CMS proposes reducing DRG payments for patients who go to home care. Hospitals Fighting the Expansion Experts hope the effects from any possible DRG expansion will remain limited. Many of the 223 DRGs wouldn't apply to patients who are appropriate for home care anyway, points out Alex Cacas with Peterschmidt & Associates in Albuquerque, NM.
Home health agencies trying to secure hospital referrals may have even more challenges this fall if a hospital payment proposal flies.
The Centers for Medicare and Medicaid Services wants to expand hospitals' post-acute transfer policy in a big way. That's the policy that pays hospitals a per diem amount, rather than the whole diagnosis related group payment, if a patient receives home care services within three days of hospital discharge. The rule aims to keep hospitals from discharging patients too quickly and pocketing the profits.
Currently, the post-acute transfer policy applies to 30 DRGs. But in the fiscal year 2006 hospital inpatient PPS proposed rule, CMS says it wants to adjust the transfer policy criteria and increase the 30 DRGs affected to 223. The other 284 active DRGs either have very short lengths of stay anyway or have very few short-stay cases, CMS says in the proposed rule in the May 4 Federal Register.

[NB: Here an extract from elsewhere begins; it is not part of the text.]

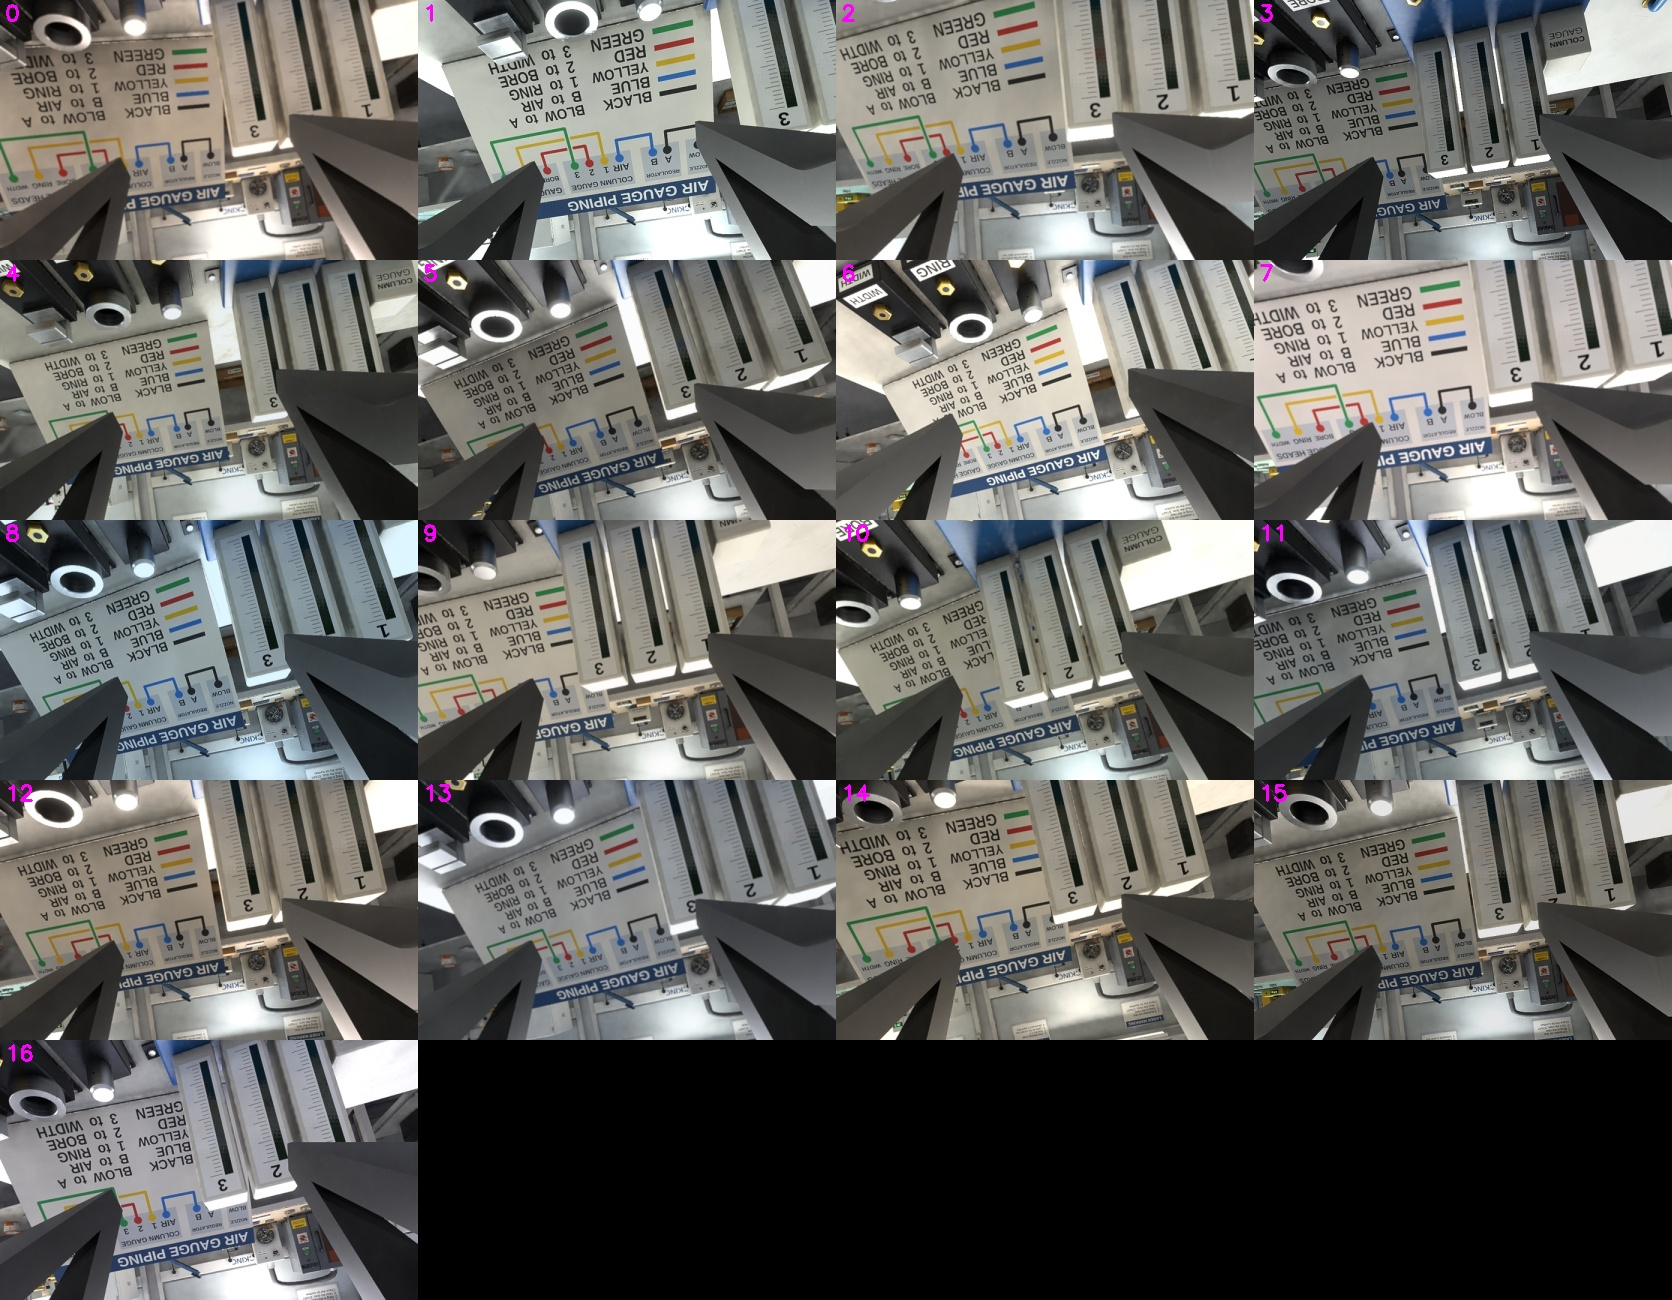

And to add to hospitals' discharge worries, CMS told the HHS Office of Inspector General in an April report that it would monitor hospitals with a high number of claims adjusted due to early post-acute discharge. The OIG found that in 2001 and 2002, 381 of 400 claims sampled did not comply with transfer policy coding, and CMS has put in place automatic edits to catch the errors.
The drastic expansion of the DRGs subject to the post-acute transfer policy could have a big impact on home care providers and hospitals, predicts consultant Tom Boyd with Rohnert Park, CA-based Boyd & Nicholas. Hospital discharge planners may keep a closer eye on patients and check back to confirm that the patients have not sought post-acute care, Boyd says.
The trend of hospitals shedding their home health agencies may end too, if hospitals want to continue to discharge patients early but keep reimbursement in-house by directing patients to the hospital's own HHA, Boyd forecasts.